Per housing market insights published in our most recent issue of the Economic Outlook, demand for single-family housing has increased so rapidly in recent months—fueled by low interest rates and a desire for more space—that there is now a gap between sales and home construction not seen since the housing bust. Inventory for sale is on par with, or at, all-time lows in months-of-current-sales terms (new homes: 3.3 months; resales: 2.5 months).

Coming months could see a moderation in activity, however, at least in resales. October pending home sales decreased by 1.1 percent, the second decrease in as many months. Most analysts attribute the pullback to rising prices from scarce inventory and low interest rates, combined with tightening credit standards.

That combination has resulted in homebuyers being required to make the biggest down payments in at least two decades. The median down payment for single-family homes and condos was $20,775 in 3Q, up 69 percent from $12,325 a year earlier.

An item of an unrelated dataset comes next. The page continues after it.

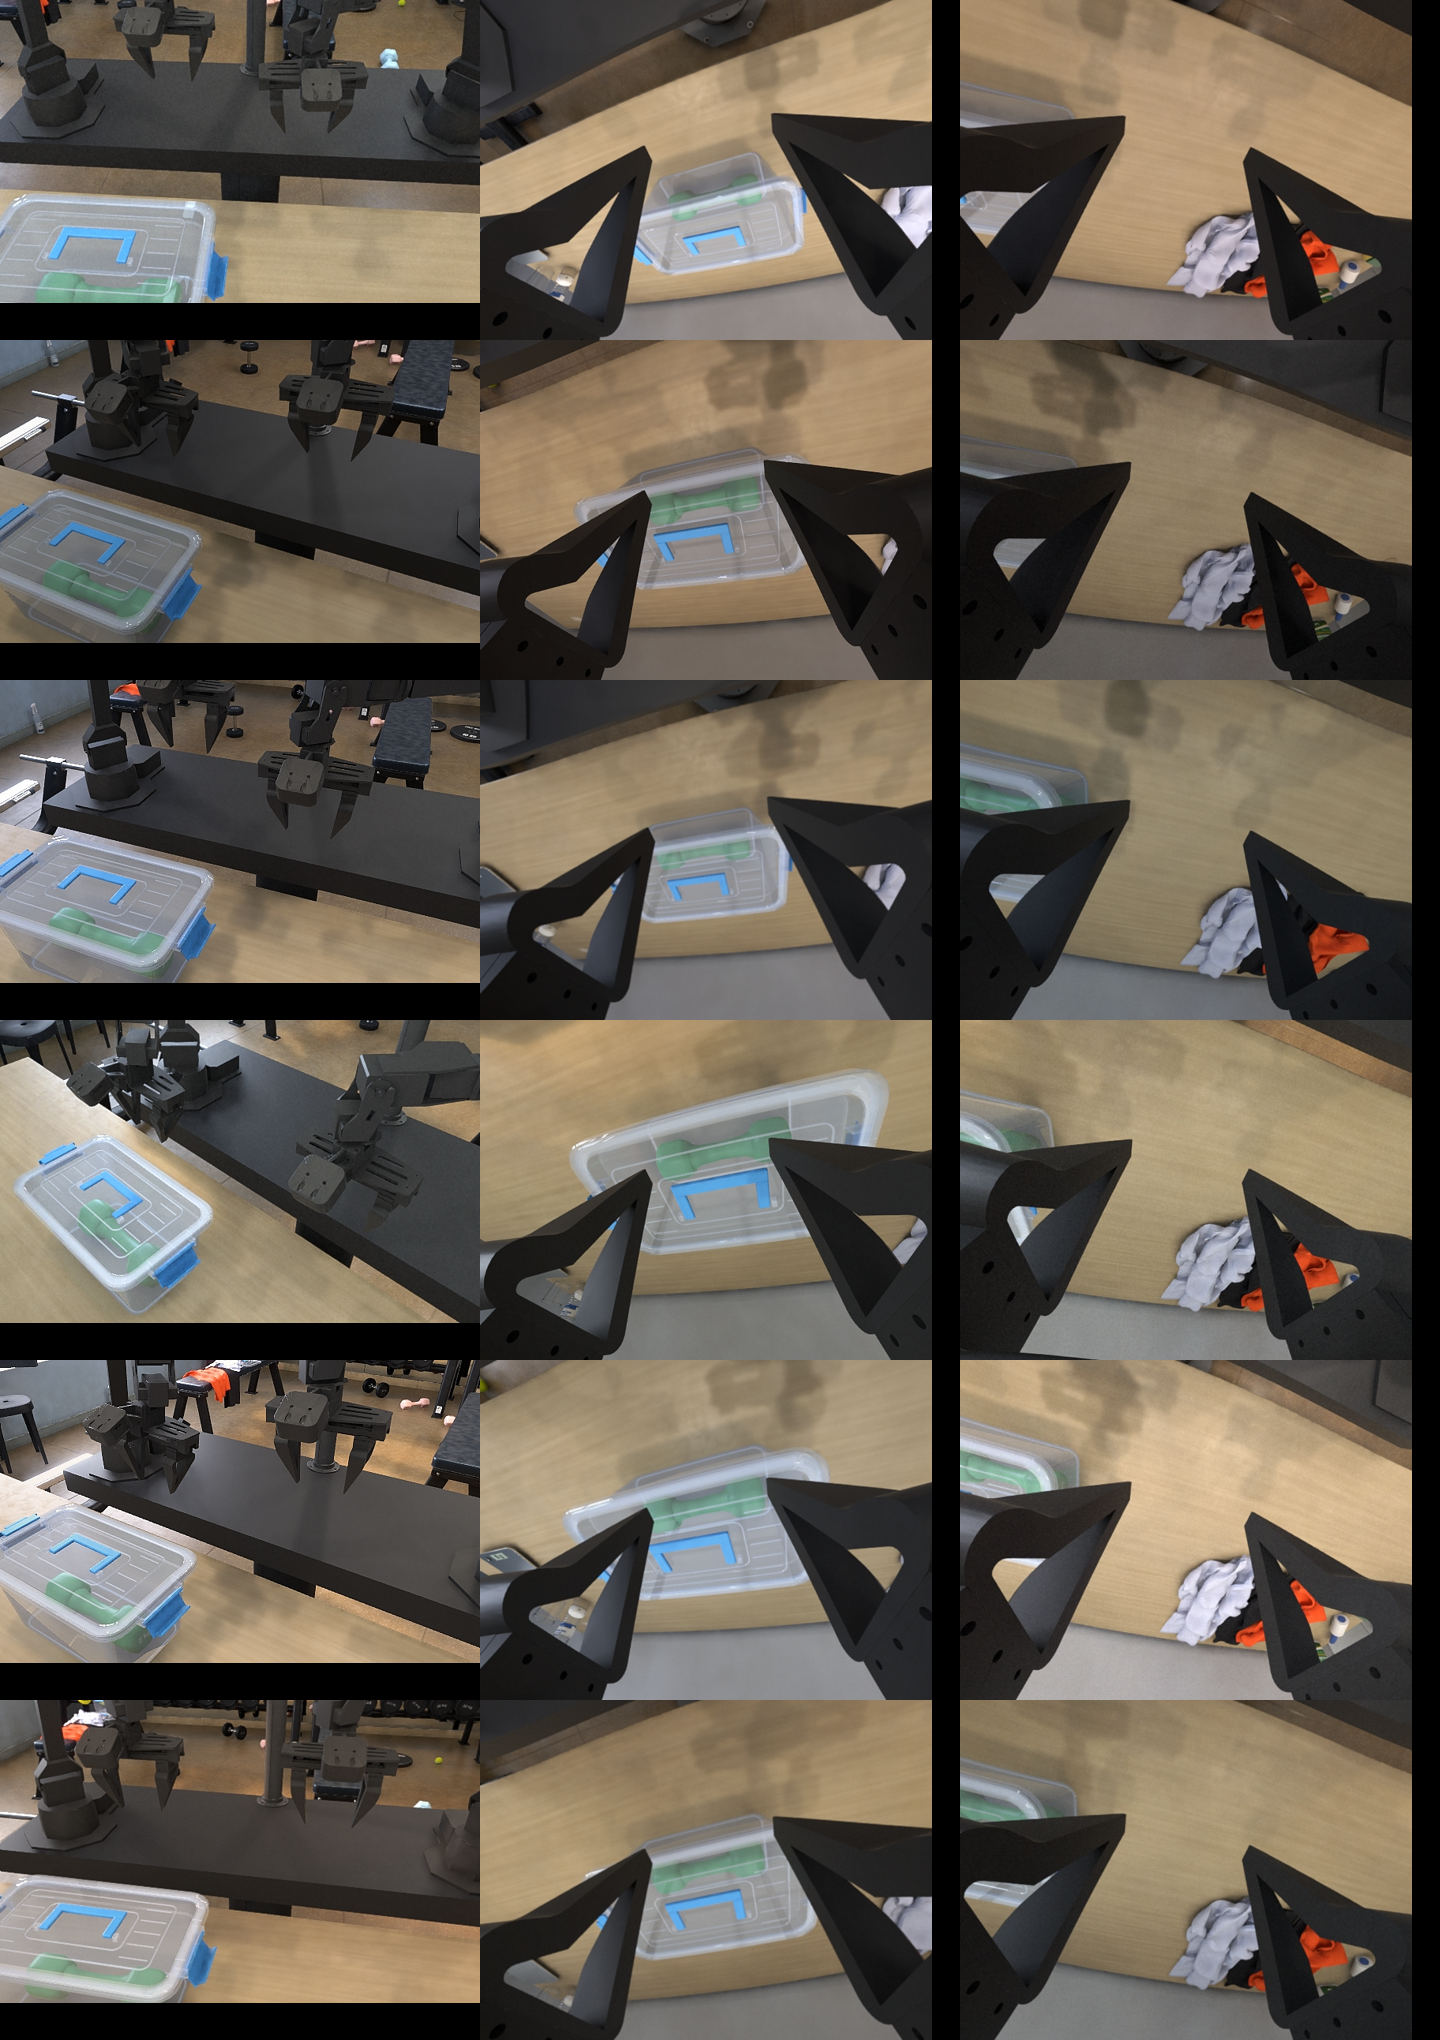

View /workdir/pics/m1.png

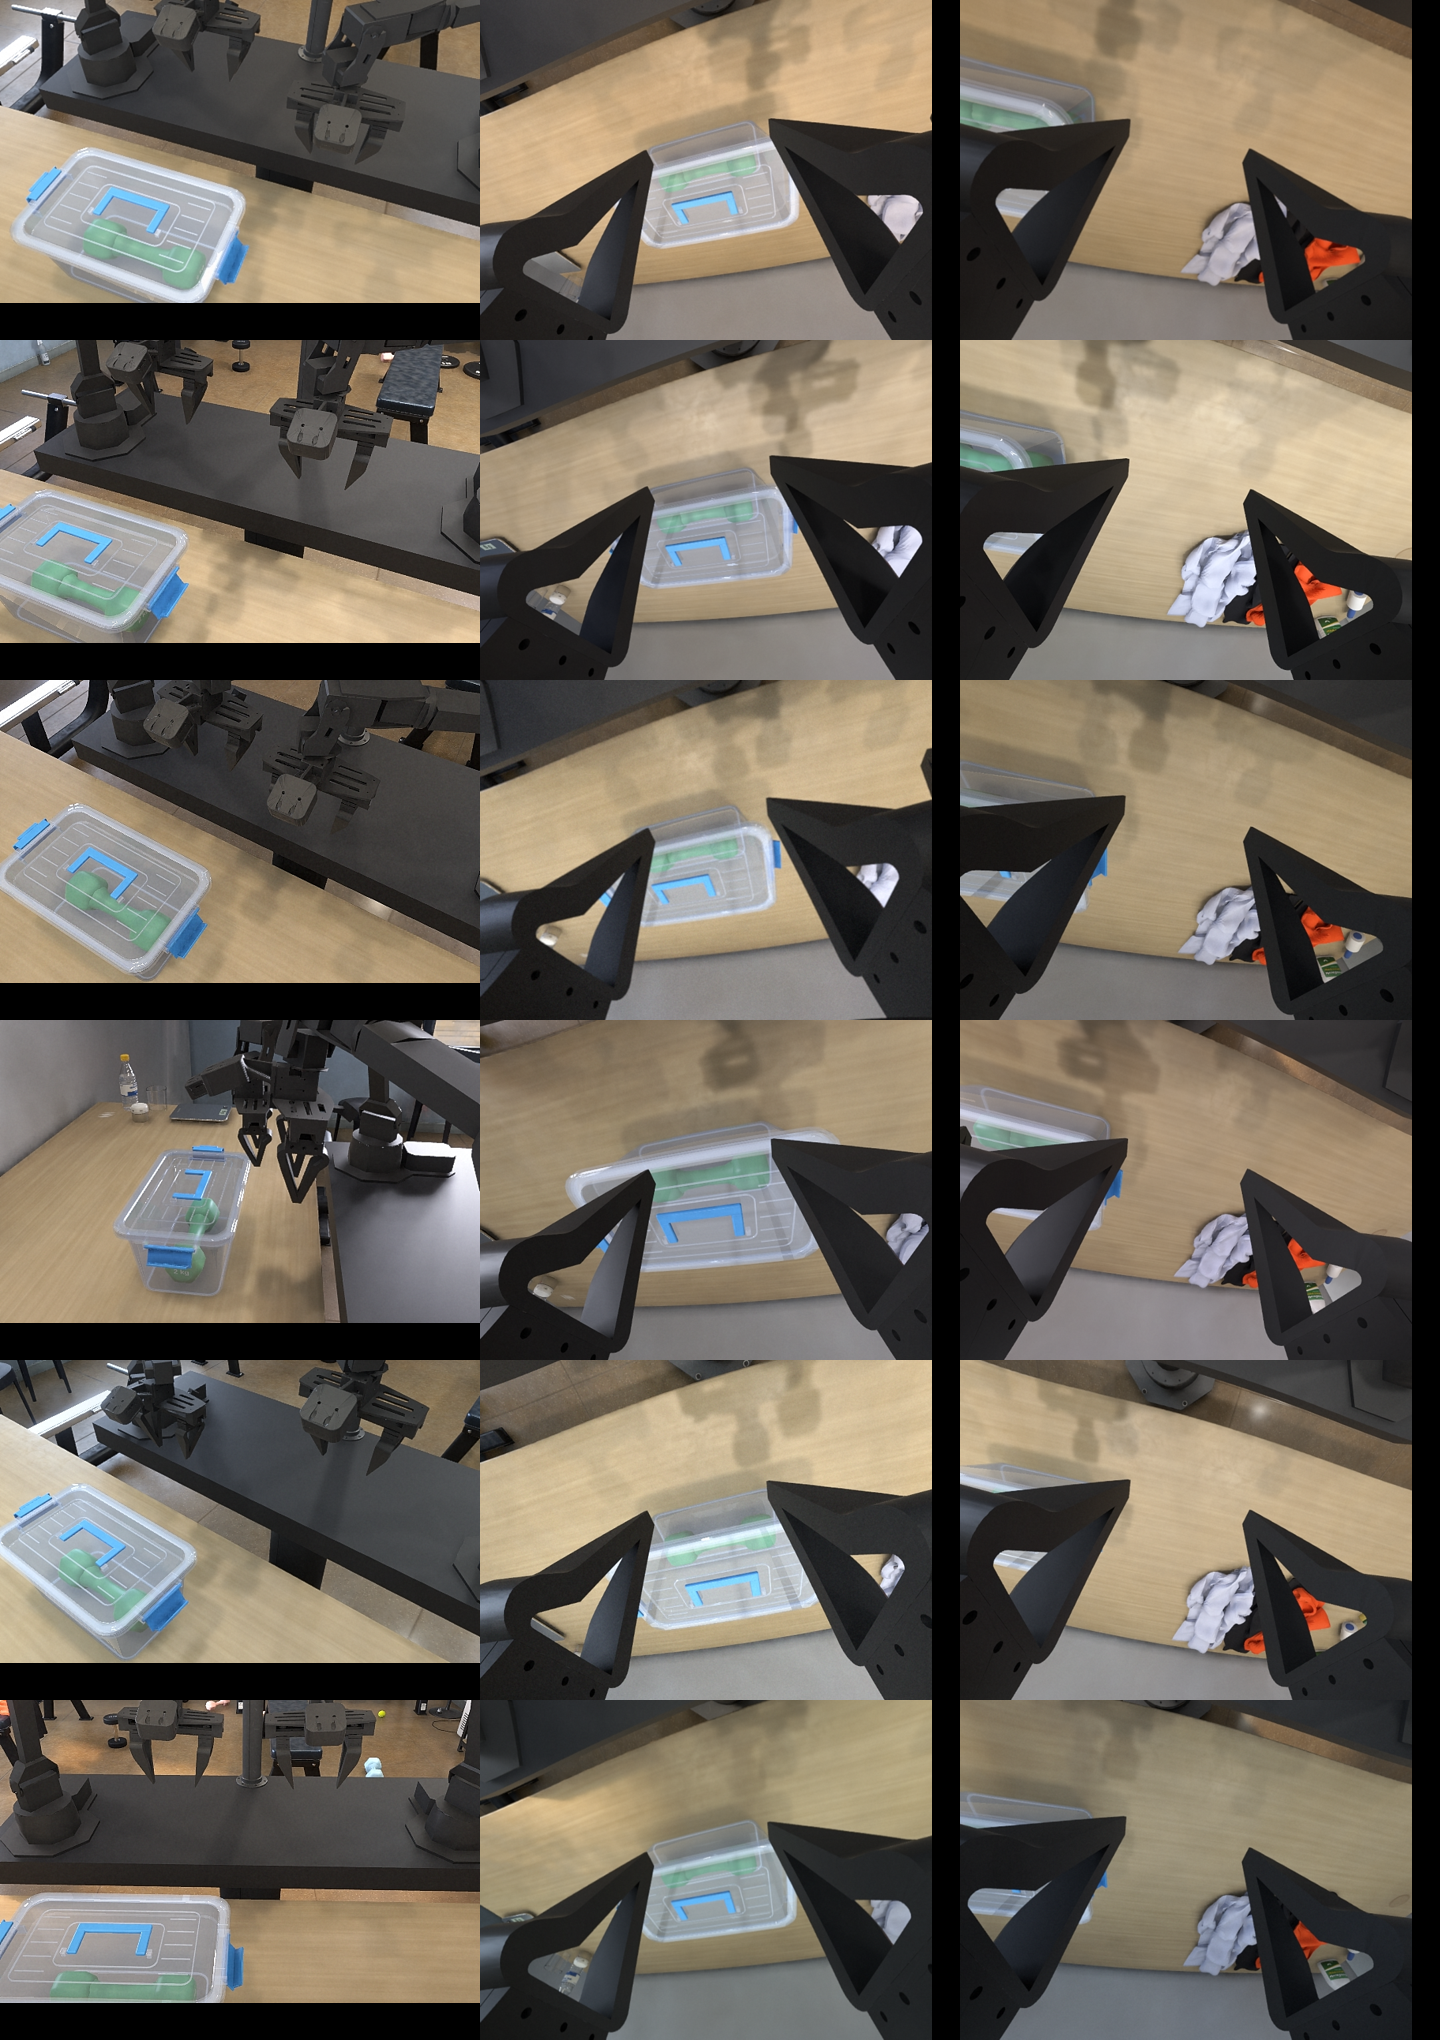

Borrowers paid 6.6 percent of the median sale price of homes financed in the quarter, up from 4.7 percent a year earlier and the highest level since 2018. The median 3Q loan amount of $275,500 was the highest since 2000, up 24 percent YoY. “Down payments are rising at a time when lenders are tightening their guidelines,” said ATTOM Data Solutions’ Todd Teta. “Lenders have grown more cautious in order to protect themselves from more delinquencies.”

“While low rates and favorable demographic tailwinds should keep buyer demand elevated going forward, steadily rising home prices may constrain some buying activity in the months to come,” Zillow’s Matthew Speakman concluded.”

Doug Duncan, chief economist at Fannie Mae echoed a similar sentiment: “While housing construction has helped drive the economic recovery to date, we believe the rapid rebound phase has likely passed. November’s single-family starts pace was a little stronger than we had expected, but the comparatively modest increase of only 0.4% over the month (compared with over 7% the prior two months) is consistent with our view that the starts pace will soon level off and even pull back somewhat.”